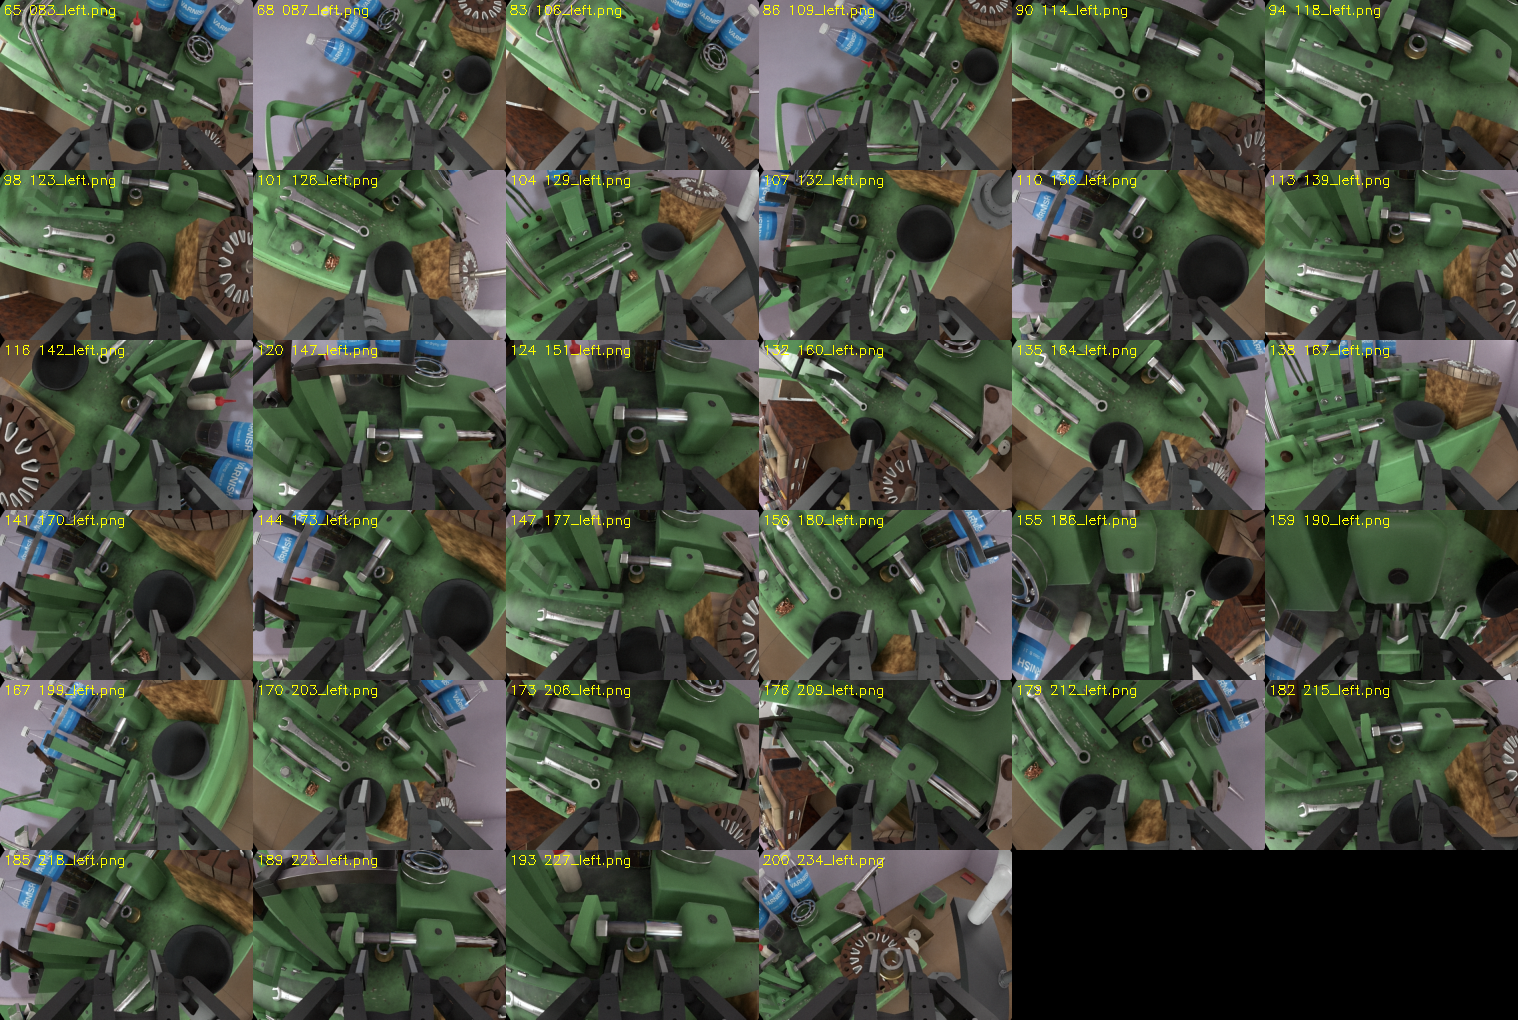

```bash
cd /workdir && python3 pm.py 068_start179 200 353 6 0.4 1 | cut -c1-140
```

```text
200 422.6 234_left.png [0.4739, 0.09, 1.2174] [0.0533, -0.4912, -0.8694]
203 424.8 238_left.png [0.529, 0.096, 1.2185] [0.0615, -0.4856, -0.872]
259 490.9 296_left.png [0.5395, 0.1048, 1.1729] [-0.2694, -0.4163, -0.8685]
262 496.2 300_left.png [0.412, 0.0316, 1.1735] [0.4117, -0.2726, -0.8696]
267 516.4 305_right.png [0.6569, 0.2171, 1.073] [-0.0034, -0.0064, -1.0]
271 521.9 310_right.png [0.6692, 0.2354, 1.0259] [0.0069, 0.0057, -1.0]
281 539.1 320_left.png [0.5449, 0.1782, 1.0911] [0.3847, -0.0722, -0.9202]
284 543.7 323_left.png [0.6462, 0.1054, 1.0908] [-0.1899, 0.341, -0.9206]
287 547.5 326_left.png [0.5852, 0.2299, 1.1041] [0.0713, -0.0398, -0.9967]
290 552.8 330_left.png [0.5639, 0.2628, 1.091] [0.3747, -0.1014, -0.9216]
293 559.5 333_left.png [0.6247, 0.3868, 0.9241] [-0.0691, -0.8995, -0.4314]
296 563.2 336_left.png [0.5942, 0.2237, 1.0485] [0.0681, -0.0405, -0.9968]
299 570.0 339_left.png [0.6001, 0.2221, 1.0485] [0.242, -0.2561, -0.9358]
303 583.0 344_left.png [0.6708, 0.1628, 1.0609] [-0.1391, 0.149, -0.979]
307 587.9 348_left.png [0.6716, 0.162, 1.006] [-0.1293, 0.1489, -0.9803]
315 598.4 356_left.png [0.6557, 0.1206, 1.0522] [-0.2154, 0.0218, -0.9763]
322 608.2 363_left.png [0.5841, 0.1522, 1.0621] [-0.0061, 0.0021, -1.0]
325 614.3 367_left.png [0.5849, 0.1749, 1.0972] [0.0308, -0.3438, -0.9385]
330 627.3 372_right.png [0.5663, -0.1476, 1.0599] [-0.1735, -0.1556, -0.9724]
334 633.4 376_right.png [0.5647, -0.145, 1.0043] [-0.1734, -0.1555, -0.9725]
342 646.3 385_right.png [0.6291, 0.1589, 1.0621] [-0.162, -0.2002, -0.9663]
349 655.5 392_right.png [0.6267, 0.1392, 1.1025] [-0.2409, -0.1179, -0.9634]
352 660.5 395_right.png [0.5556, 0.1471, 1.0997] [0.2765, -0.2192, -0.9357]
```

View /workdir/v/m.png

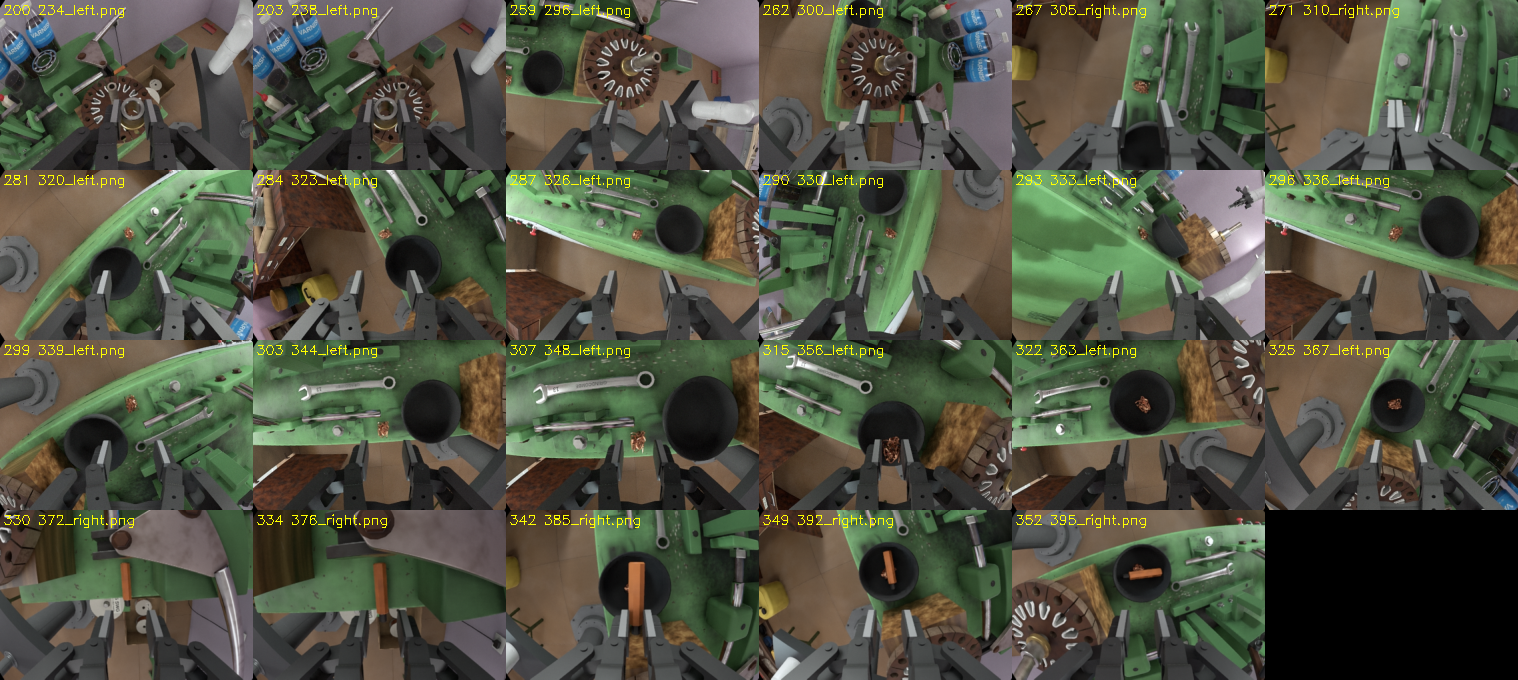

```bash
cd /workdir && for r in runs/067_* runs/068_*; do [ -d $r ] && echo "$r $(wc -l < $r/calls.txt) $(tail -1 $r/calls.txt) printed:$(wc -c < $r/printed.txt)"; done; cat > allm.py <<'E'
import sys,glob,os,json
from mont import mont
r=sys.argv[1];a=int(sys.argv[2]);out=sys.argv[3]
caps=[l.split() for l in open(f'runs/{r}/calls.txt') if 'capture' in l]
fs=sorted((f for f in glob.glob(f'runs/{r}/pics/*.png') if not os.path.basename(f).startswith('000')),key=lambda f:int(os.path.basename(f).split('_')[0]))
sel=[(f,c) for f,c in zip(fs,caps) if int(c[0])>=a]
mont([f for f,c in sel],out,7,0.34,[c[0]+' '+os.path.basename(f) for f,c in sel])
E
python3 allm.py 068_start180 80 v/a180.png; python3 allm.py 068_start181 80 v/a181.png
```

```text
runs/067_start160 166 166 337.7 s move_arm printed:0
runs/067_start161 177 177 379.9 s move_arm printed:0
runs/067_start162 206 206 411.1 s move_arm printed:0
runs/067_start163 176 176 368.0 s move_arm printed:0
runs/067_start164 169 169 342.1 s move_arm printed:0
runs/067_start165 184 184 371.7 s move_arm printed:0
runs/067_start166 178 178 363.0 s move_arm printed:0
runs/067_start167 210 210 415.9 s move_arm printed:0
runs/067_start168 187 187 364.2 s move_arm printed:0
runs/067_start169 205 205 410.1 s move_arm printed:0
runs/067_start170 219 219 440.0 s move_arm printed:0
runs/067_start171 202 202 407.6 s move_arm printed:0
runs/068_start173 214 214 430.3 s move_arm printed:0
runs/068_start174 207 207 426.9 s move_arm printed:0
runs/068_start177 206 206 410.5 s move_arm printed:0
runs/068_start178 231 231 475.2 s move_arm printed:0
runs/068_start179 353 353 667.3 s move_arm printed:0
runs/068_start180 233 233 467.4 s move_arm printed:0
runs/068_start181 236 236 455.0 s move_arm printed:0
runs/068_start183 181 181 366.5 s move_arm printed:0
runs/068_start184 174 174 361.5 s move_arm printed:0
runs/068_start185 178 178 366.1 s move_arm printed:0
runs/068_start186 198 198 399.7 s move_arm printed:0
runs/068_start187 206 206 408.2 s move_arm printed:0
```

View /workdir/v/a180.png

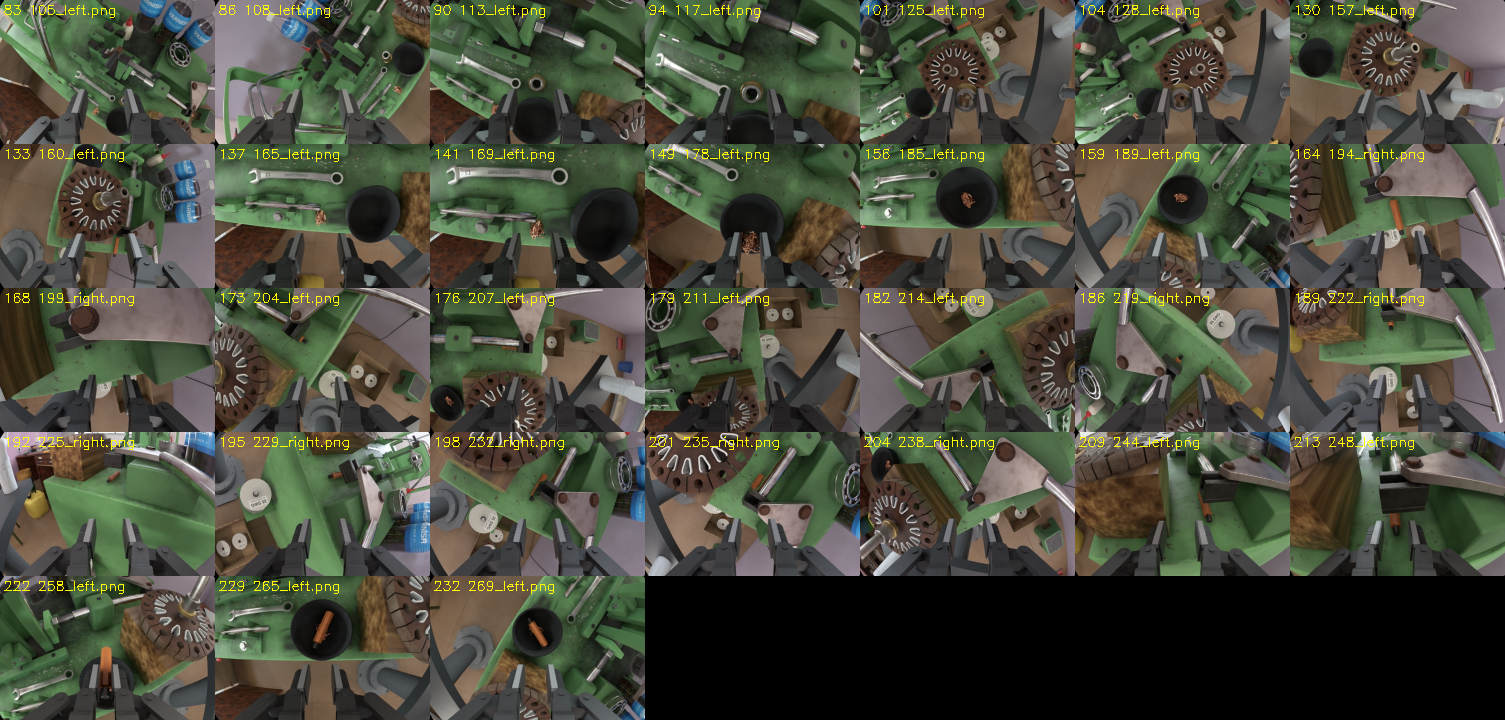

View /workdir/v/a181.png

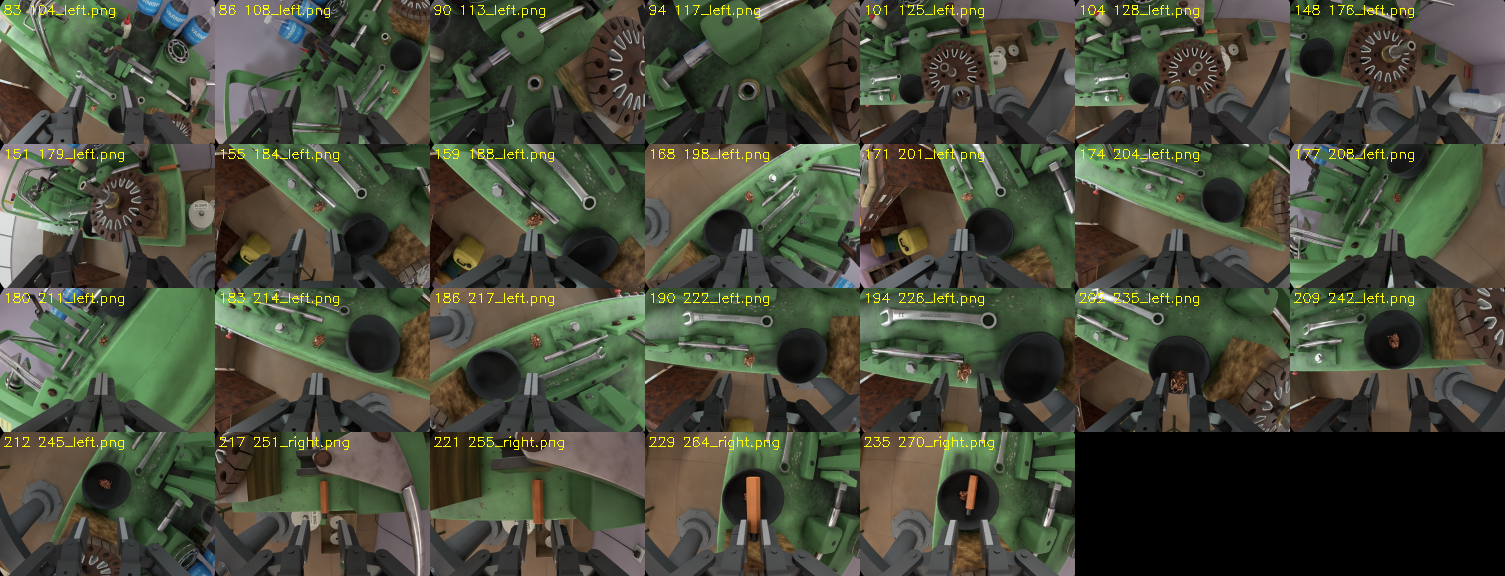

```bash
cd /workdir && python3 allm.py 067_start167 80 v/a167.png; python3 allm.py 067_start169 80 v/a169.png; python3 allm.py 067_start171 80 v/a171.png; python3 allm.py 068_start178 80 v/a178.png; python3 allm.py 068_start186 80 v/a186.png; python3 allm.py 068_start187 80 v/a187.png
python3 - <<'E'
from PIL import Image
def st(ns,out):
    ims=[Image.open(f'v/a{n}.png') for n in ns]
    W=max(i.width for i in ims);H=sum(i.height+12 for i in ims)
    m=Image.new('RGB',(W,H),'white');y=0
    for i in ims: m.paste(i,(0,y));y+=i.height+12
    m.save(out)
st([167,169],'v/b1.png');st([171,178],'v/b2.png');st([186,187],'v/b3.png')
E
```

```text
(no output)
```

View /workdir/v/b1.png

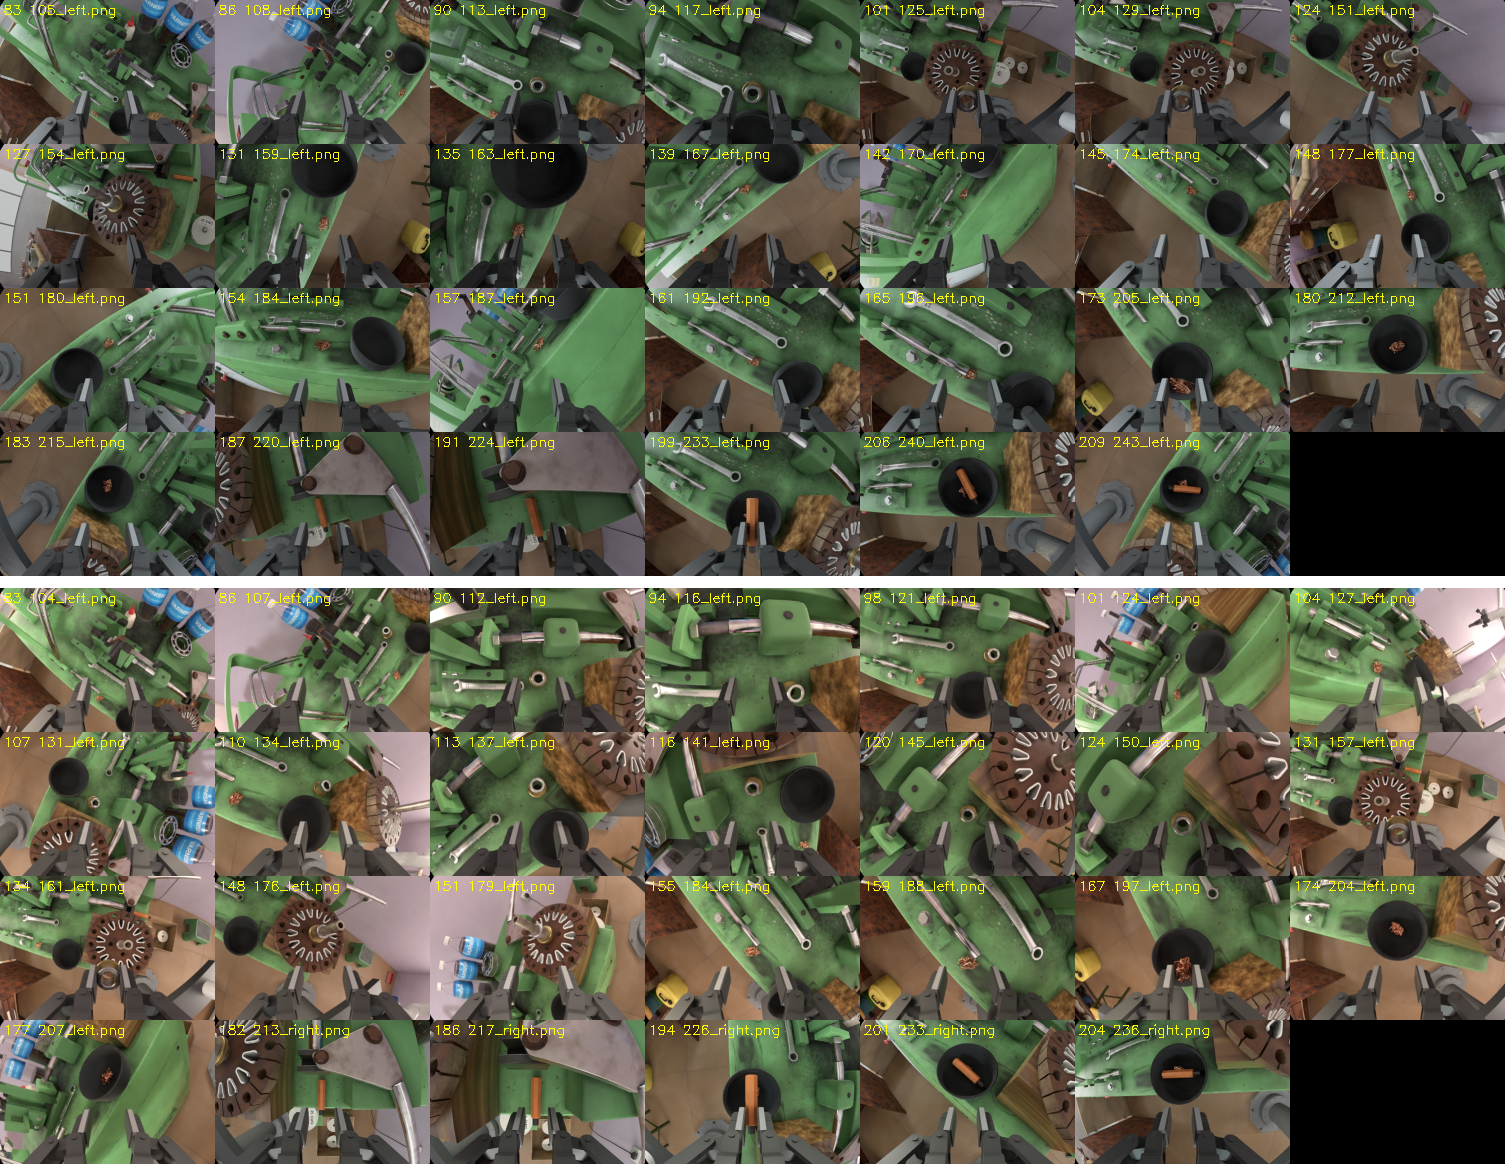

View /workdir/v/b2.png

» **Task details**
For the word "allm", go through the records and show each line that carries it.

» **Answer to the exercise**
cd /workdir && for r in runs/067_* runs/068_*; do [ -d $r ] && echo "$r $(wc -l < $r/calls.txt) $(tail -1 $r/calls.txt) printed:$(wc -c < $r/printed.txt)"; done; cat > allm.py <<'E'
python3 allm.py 068_start180 80 v/a180.png; python3 allm.py 068_start181 80 v/a181.png
cd /workdir && python3 allm.py 067_start167 80 v/a167.png; python3 allm.py 067_start169 80 v/a169.png; python3 allm.py 067_start171 80 v/a171.png; python3 allm.py 068_start178 80 v/a178.png; python3 allm.py 068_start186 80 v/a186.png; python3 allm.py 068_start187 80 v/a187.png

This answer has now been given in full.